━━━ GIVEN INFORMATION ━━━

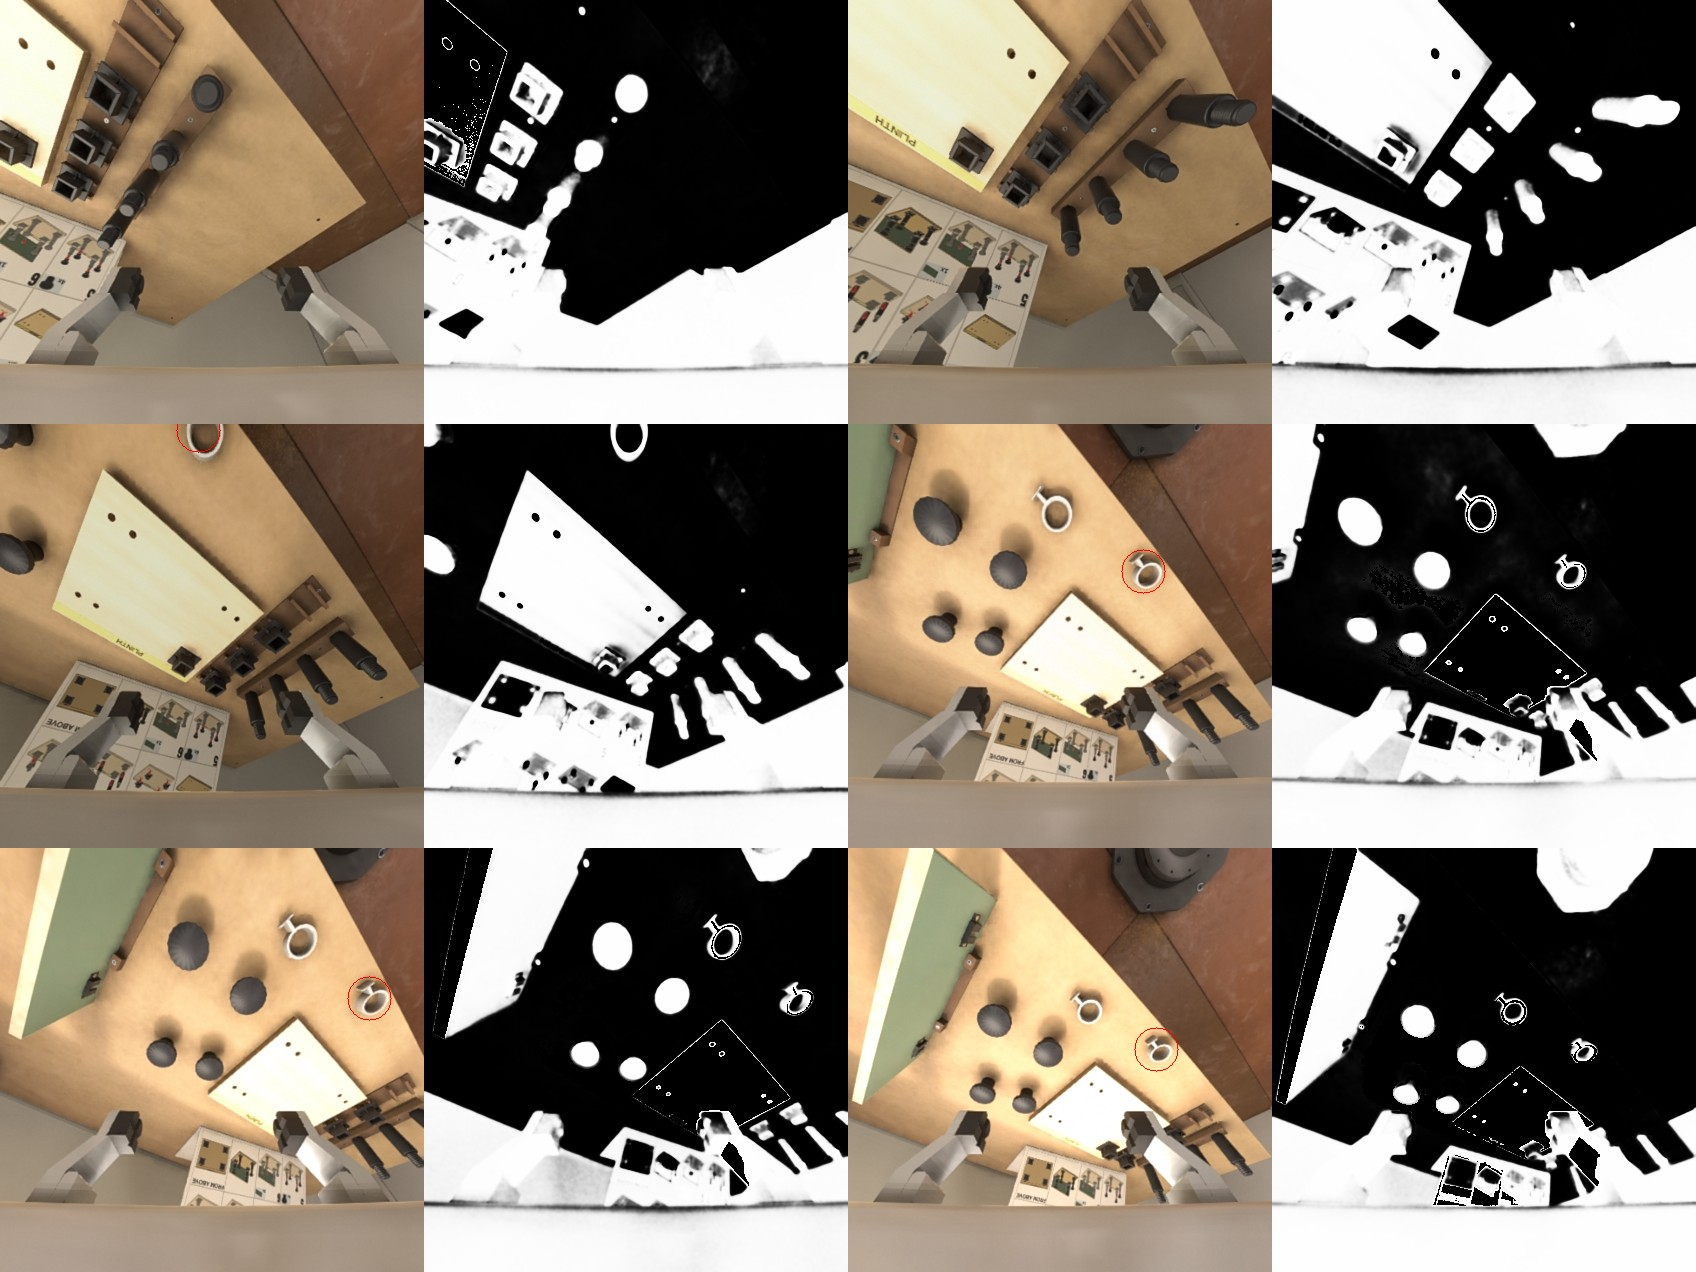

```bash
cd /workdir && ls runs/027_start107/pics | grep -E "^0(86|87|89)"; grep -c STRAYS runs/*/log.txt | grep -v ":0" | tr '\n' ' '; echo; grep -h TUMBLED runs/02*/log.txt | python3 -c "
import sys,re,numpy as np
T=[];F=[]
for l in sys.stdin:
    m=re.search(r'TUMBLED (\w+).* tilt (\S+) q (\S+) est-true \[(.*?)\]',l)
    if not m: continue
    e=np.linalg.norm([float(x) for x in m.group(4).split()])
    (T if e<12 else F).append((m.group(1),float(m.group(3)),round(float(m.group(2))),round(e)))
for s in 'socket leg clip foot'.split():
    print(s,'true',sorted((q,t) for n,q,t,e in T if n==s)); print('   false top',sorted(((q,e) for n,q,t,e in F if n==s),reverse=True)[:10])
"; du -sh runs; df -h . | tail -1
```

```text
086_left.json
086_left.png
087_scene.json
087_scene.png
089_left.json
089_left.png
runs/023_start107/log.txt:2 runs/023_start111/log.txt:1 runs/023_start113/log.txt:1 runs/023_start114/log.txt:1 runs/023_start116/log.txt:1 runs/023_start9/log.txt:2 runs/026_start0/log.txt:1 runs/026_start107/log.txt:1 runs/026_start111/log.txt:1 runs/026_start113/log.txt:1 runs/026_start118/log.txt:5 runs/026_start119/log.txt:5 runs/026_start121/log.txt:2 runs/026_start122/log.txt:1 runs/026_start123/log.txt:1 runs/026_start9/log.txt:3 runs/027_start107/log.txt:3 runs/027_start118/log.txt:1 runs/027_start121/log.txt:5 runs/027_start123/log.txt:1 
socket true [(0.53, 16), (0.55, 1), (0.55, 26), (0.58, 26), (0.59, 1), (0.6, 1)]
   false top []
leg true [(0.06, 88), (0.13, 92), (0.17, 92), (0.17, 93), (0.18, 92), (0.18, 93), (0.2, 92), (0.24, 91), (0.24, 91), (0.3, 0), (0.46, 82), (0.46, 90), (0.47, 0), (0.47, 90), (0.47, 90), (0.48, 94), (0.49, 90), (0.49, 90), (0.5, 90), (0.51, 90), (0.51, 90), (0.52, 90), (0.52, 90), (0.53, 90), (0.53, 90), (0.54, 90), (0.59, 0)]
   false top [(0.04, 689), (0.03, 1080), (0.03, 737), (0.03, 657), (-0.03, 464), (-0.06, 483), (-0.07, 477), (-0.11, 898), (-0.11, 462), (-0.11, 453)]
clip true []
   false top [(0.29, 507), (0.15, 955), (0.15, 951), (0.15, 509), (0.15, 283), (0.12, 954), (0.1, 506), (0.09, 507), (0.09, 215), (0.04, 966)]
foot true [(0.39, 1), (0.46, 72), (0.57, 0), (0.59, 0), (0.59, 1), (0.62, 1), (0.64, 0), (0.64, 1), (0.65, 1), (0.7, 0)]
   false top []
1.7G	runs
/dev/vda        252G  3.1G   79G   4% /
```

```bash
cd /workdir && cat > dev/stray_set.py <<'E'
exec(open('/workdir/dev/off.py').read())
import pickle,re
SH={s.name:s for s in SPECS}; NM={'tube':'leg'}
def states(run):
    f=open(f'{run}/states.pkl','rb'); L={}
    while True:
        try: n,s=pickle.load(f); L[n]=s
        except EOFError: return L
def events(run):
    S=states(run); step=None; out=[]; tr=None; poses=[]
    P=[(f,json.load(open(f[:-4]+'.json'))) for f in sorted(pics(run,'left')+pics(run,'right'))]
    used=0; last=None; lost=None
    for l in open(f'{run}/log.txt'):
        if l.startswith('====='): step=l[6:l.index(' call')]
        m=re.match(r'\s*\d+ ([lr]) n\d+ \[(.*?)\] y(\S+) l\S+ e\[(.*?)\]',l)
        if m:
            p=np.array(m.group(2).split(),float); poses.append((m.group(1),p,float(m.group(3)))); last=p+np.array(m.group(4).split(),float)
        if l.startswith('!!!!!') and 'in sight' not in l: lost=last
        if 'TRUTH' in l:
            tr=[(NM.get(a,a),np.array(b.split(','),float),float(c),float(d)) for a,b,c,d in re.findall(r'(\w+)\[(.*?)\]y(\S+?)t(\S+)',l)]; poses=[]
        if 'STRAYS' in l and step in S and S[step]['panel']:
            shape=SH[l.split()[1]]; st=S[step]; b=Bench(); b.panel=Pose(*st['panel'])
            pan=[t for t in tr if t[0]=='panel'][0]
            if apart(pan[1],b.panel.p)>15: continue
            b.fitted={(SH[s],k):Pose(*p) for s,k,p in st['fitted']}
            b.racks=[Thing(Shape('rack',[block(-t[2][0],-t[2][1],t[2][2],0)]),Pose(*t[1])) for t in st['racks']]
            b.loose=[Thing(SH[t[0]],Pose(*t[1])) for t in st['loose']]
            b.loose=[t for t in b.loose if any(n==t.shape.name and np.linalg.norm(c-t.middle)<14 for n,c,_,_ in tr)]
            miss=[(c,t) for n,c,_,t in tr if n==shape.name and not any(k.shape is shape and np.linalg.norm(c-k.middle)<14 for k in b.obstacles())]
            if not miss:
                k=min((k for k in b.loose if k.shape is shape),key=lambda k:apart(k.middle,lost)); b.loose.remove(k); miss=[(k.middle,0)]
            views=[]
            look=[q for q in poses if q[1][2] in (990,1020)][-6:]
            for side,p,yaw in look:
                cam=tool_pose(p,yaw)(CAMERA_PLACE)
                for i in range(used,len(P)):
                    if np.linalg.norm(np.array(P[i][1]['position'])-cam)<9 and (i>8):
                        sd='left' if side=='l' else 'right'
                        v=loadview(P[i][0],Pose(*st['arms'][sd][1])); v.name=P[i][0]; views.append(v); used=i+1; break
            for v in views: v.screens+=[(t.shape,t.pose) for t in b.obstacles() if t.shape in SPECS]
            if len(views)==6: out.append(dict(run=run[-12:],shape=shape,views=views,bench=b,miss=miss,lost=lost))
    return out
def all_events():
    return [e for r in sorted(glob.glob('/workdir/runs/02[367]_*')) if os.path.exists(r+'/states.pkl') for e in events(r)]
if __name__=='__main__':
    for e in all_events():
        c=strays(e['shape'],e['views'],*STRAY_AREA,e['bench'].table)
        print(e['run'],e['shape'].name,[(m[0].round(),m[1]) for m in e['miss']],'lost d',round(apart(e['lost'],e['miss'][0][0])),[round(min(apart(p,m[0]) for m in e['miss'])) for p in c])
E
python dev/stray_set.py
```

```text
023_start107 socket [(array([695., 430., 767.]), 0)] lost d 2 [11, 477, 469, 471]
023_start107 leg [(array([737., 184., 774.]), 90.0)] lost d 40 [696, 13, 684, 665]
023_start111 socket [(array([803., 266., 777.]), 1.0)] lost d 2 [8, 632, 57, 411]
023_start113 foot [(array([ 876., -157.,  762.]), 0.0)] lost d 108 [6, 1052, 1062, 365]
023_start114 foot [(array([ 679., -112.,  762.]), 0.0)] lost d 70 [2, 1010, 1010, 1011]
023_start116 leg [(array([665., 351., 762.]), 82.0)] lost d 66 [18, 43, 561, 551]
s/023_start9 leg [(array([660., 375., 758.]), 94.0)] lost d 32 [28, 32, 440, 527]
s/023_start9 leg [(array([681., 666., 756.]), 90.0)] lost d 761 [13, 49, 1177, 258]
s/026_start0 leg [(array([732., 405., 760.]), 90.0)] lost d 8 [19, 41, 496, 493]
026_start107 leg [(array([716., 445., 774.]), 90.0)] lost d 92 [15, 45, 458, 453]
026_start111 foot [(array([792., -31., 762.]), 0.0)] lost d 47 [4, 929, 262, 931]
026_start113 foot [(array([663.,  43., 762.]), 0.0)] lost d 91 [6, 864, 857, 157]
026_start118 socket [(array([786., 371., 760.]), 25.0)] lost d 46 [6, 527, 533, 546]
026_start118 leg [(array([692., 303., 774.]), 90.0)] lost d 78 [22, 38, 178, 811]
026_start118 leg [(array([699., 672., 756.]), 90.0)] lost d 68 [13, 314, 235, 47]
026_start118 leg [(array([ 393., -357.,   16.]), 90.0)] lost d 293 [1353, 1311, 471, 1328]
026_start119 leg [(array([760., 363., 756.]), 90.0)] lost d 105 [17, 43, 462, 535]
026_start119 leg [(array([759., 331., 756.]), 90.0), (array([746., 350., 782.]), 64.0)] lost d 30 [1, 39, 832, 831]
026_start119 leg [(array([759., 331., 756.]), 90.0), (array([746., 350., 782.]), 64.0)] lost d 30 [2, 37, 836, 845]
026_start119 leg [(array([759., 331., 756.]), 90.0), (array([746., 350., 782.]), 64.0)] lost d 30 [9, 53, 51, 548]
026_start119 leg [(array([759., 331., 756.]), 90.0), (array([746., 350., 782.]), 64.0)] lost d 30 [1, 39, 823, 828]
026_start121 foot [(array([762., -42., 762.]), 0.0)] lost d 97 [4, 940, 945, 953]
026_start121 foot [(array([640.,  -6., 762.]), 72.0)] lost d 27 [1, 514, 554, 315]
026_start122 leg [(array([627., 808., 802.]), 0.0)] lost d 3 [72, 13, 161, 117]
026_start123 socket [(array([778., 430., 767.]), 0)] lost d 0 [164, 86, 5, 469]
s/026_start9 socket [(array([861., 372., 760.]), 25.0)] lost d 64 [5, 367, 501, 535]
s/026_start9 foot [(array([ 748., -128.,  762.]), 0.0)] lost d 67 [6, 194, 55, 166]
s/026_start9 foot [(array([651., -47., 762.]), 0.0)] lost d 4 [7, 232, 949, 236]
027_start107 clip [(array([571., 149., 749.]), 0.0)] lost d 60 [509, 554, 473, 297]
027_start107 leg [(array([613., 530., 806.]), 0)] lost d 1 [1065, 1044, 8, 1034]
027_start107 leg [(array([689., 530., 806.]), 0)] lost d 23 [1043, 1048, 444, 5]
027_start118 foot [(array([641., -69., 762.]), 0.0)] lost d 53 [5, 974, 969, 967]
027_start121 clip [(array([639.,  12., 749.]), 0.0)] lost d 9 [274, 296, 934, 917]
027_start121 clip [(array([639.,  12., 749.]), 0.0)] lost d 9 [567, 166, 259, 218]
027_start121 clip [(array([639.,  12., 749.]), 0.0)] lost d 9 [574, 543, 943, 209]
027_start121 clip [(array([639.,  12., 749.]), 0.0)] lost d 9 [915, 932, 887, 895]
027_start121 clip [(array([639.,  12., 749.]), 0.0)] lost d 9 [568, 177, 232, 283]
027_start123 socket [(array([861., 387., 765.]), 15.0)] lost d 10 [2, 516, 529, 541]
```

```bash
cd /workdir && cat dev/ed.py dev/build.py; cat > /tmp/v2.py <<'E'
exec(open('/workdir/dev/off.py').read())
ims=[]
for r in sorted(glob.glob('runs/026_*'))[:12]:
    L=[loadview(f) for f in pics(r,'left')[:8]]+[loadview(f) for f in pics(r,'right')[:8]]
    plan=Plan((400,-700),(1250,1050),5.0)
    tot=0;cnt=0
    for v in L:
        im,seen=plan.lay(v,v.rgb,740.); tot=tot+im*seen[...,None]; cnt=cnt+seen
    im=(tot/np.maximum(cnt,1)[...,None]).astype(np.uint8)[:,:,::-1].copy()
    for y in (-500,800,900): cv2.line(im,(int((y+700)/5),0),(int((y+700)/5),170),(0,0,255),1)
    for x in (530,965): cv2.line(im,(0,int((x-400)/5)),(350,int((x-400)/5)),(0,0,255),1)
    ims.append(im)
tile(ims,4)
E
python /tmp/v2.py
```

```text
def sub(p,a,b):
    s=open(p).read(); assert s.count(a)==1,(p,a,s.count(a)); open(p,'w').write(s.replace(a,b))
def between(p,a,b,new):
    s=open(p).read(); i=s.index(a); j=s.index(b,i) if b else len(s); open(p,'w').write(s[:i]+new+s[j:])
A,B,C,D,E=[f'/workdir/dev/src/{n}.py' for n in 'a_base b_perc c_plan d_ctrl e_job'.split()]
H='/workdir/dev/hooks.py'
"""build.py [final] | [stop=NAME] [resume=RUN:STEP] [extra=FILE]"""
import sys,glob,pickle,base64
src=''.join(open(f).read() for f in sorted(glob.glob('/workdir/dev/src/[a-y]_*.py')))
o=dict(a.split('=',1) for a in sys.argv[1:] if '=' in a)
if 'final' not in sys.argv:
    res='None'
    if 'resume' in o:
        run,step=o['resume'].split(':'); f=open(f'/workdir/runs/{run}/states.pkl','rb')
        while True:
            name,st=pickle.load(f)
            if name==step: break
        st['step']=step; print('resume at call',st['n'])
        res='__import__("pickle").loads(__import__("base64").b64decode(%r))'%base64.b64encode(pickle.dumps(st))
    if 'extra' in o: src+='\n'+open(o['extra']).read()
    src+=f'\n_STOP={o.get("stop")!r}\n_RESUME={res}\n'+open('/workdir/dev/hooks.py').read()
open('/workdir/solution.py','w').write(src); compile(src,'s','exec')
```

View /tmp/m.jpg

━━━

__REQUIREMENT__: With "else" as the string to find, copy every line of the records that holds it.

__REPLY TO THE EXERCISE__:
    (T if e<12 else F).append((m.group(1),float(m.group(3)),round(float(m.group(2))),round(e)))
                        sd='left' if side=='l' else 'right'
    s=open(p).read(); i=s.index(a); j=s.index(b,i) if b else len(s); open(p,'w').write(s[:i]+new+s[j:])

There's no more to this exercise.